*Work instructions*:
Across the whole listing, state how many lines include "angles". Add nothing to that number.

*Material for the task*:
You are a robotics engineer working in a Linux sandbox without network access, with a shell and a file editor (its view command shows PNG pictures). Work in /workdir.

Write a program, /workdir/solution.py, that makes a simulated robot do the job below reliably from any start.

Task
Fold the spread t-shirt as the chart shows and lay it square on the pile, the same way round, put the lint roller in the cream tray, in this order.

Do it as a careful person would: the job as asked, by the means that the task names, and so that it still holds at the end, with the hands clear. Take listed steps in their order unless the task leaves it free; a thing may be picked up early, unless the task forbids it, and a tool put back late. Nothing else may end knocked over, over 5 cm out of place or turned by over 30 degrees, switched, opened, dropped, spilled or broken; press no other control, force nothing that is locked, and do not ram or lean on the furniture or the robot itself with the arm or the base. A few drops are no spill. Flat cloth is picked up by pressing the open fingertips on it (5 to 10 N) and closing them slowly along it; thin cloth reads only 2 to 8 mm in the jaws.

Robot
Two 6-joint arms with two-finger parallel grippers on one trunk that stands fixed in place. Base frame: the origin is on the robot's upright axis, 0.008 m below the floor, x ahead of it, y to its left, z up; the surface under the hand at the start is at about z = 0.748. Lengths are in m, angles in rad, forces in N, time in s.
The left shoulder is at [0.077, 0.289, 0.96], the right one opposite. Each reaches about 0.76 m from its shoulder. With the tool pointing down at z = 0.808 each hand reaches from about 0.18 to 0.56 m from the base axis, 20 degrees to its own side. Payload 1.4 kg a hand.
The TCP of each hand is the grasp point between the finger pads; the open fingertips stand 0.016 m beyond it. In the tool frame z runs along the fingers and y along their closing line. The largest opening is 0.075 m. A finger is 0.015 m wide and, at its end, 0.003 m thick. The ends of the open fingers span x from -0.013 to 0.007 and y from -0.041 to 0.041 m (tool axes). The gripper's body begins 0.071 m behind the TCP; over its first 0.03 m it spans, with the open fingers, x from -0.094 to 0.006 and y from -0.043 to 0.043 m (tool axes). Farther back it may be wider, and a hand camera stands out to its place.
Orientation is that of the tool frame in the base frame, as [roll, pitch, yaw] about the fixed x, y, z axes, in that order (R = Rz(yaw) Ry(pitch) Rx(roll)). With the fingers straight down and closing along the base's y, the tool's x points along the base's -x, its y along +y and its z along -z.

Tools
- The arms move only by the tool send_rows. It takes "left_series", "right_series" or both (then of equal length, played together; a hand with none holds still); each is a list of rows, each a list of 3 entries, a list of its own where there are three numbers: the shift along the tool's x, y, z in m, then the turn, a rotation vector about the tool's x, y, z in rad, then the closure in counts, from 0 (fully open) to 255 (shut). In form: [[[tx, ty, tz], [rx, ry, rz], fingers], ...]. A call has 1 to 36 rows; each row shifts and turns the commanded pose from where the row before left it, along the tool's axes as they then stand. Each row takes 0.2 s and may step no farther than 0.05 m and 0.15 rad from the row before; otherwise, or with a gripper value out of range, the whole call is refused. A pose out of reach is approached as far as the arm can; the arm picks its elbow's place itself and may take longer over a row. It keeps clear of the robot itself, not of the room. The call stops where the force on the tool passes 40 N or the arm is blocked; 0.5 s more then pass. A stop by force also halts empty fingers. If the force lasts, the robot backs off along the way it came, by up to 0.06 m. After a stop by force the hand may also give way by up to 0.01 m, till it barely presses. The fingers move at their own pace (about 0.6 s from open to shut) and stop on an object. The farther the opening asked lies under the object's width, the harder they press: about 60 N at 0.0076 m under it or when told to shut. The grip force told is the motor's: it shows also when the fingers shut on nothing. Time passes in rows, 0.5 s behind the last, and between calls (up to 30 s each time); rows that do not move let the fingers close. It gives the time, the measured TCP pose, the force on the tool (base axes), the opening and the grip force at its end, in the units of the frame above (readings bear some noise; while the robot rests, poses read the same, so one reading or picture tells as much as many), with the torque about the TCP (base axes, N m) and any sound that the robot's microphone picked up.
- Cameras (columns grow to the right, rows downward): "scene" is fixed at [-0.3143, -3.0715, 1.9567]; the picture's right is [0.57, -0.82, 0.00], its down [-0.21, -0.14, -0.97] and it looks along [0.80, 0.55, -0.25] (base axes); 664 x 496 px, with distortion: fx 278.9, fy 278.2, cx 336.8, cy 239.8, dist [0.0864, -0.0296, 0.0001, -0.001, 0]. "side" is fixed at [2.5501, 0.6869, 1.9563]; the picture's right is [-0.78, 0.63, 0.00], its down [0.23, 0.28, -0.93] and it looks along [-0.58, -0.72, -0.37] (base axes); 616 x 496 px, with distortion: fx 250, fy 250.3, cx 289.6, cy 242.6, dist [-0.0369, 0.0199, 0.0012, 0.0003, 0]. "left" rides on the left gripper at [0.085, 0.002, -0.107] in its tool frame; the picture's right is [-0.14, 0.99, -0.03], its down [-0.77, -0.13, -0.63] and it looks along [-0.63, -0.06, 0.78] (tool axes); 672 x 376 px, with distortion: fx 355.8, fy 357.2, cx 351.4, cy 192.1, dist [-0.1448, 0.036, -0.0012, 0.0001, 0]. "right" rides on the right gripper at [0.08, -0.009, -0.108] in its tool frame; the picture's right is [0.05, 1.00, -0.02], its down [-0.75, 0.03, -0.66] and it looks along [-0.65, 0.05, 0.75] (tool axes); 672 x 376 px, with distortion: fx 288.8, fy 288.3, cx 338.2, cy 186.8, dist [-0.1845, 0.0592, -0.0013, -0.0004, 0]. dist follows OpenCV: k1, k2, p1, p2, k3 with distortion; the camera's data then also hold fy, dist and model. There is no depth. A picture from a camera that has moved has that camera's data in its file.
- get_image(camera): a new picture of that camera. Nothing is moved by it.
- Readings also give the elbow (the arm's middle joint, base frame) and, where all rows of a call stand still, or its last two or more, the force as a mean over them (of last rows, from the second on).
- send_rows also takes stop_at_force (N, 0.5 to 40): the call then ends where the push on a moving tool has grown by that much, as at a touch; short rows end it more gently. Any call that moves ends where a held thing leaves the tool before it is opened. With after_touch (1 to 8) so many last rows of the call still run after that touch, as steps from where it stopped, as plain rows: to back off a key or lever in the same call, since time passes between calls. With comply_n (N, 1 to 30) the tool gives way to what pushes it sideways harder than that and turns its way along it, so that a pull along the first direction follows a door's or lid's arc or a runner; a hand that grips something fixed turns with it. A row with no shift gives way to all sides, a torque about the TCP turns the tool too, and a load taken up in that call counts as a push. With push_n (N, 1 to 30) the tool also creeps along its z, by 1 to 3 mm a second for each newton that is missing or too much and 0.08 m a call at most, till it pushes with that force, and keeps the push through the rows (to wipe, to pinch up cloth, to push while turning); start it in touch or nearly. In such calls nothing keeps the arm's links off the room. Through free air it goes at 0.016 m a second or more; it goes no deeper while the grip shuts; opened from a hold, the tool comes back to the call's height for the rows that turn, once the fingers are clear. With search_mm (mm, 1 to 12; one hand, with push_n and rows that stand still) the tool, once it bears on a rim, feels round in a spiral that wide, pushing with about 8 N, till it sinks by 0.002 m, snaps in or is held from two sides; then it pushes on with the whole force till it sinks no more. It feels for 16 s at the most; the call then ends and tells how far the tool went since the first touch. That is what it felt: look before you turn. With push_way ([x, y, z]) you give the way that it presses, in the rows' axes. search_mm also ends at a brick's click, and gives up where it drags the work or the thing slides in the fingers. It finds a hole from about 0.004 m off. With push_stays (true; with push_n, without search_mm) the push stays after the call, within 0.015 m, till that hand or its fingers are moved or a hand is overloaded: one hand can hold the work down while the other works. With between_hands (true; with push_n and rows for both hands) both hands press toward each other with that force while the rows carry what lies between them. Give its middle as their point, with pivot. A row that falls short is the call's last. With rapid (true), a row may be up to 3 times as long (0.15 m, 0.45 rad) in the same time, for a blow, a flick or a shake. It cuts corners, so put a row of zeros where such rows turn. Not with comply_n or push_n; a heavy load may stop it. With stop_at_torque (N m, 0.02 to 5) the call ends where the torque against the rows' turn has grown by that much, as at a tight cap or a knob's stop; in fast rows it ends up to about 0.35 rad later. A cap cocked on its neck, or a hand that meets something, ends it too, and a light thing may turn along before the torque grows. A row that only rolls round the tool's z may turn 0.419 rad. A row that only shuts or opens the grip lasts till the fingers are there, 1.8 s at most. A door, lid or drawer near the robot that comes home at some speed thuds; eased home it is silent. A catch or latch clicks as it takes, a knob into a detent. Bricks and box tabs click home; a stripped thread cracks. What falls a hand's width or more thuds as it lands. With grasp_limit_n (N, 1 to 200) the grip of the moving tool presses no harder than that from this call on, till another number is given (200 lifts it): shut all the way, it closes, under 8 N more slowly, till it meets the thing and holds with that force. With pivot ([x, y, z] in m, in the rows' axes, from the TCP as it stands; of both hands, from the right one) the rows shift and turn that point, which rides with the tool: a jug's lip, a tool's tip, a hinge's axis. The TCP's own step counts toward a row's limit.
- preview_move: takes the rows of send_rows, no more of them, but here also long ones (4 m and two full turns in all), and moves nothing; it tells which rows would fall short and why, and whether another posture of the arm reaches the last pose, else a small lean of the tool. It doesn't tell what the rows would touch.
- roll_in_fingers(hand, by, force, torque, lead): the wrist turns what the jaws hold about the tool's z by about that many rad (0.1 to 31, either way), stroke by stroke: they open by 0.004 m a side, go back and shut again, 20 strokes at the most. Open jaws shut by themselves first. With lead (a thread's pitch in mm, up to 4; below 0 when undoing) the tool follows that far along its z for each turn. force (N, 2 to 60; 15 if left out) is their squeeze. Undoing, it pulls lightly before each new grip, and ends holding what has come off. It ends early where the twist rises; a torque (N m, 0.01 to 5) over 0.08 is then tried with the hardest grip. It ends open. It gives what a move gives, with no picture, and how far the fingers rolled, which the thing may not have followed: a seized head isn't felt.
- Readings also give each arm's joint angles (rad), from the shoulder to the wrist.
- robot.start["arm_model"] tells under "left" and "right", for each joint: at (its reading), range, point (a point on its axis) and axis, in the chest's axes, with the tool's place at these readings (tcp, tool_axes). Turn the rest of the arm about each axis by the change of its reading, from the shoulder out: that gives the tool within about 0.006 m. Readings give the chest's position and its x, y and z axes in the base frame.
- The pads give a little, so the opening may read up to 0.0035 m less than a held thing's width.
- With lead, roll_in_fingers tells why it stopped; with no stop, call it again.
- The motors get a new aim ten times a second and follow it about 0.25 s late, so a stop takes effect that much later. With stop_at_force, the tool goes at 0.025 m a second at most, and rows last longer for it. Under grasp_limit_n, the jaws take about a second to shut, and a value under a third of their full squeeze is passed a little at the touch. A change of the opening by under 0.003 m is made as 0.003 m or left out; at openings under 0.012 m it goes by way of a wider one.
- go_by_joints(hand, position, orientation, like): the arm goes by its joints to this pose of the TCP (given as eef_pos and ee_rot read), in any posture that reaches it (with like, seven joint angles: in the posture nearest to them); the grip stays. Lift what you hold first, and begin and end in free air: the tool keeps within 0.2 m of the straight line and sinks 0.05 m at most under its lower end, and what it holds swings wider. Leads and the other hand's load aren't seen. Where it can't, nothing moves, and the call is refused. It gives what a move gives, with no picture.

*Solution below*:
3